Real estate fund management needs to move with the times, write Andrew Baum and Valentina Shegoyan

House prices in Germany were down an unprecedented 10-15% in 2023. Austrian property and retail giant Signa declared insolvency in November. Other broken property companies which fell over in 2023 include Home REIT and property exchange IPSX in the UK. Meanwhile, the list of distressed owners seeking refinancing deals is growing. For example, it has been reported that the Bank of Ireland has appointed advisers to try to sell the £90m loan secured against 1 Poultry in London, but at the time of writing has had no success. 

Andrew Baum

Andrew Baum is chairman of Newcore Capital, a senior research fellow at Green Templeton College and emeritus professor at University of Oxford

The inflation shock of 2022-23 driving up interest rates is the trigger for this malaise. It is the final nail in the coffin for real estate investors who have already been busy dealing with COVID’s impact on choosy occupiers, shorter leases, sustainability regulations and increasing operational complexity. All these factors are converging to increase investor risk and undermine property values.
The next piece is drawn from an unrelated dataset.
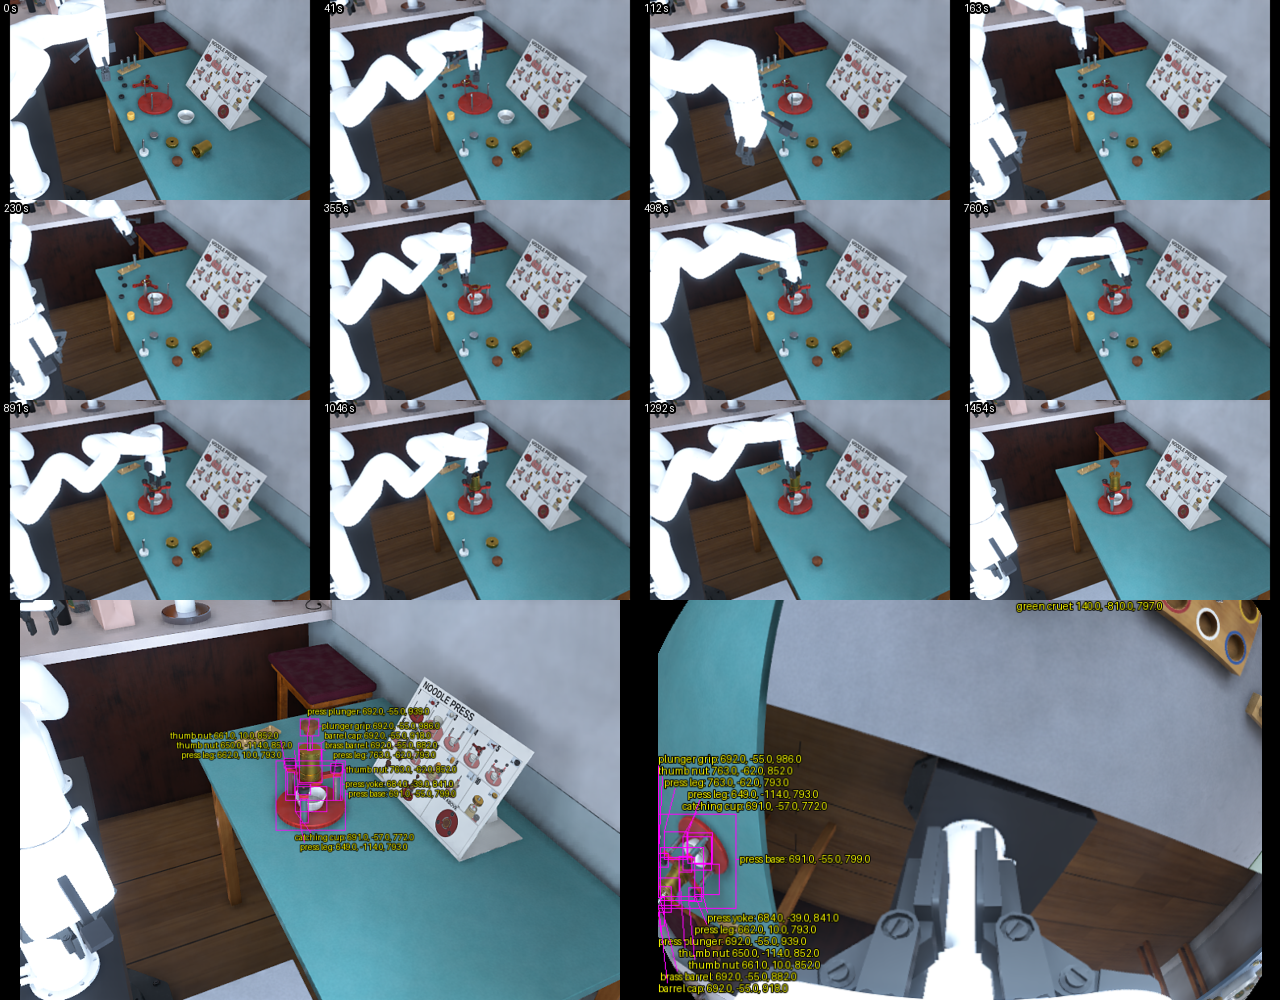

Meanwhile the UK Chancellor, Jeremy Hunt, is seeking to direct UK pension funds towards levelling up – so money traditionally invested in shopping centres and London offices is beginning to look at infrastructure and placed-based investing as an alternative. How will real estate investment managers cope with this perfect storm?

Rising interest rates are damaging commercial property values more than residential

As usual, higher interest rates are associated with higher inflation. This is not all bad for residential property, as inflation will usually push rents up, and in the residential market this can happen very quickly and annually. In the office market, however, the inflation-rent link is much less clear as rents are often fixed for three or five-year periods. Hence the rise in bond yields has largely passed through to lower commercial property prices. 

Valentina Shegoyan

Valentina Shegoyan is founding partner at OPREIM

Commercial real estate is not protected by demographics

We are seeing major demographic changes, one example being an increase in the average age. This has a largely hidden but huge positive impact on the demand for housing. But the retirement age has not increased, so the demand for commercial space has not been boosted in the same way. We have an accumulated shortage of three to four million homes in England and Wales. No such shortage exists in the office market.

Digital has disrupted commercial property much more than residential

Digital technology innovation has attacked the retail property sector as 30% of all UK sales are now online, boosting the demand for logistics space but hammering shopping centre values. The office market was next in line, as the move to three or fiyr days in the office reduced demand by 20-25%. We have to reduce waste, carbon and energy use in both the residential and commercial property sectors. Governments will have to find ways to incentivise homeowners to insulate their homes and to get rid of gas boilers. No such help will be offered to office investors, who are instead faced with the problem of managing potential stranded assets at a time of inflated materials prices.

Some assets will not justify the expenditure required to deliver what customers require, either because they are in the wrong place or because their design and condition makes refurbishment uneconomic. Asset conversions and repurposing to find the next highest and best use for buildings to justify retrofit capital investments are widely anticipated, with office to residential conversions paving the way. But these conversions are complex (and often impossible) to execute, and the economics of such projects become very challenging in the current interest rate and inflated cost environment.

There has been a shift towards operational real estate

On top of this, we can observe the hotelisation of the office market, meaning the growth of customer choice, the shortening of lease or licence agreements and the provision of services alongside space. The importance of active asset management has increased with a stronger focus on the occupier. Shorter leases mean more occupier management costs for investors, increasing the riskiness of the net cash flow.

The heightened operational risk means that specialist skills are required to manage these real estate assets. Net operating income is much more volatile, as the like of WeWork have introduced office investors to the idea of customer service and associated irrecoverable operating expenses. No longer can landlords sit back and clip the rent on a 25 year lease.

Active operational management means real estate investors need to invest in technology

Demographic, lifestyle and political changes (primarily expressed through the privatisation of former public services) have produced a need for new real estate formats, including private rental, affordable and senior housing, student accommodation, self-storage, co-working, medical centres and data centres. These operationally-intensive residential and social infrastructure sectors are less cyclical and have become increasingly popular with investors.

So investors have to consider very carefully how to work with, or become, operators. This implies developing strong relationships with customers and a deep understanding of the power of technology, especially building management systems and customer relationship apps. Maybe traditional investors can protect themselves from becoming obsolete by investing in tech-enabled customer-focussed operating businesses at the startup stage. This could be a highly productive marriage. After all, necessity is the mother of invention.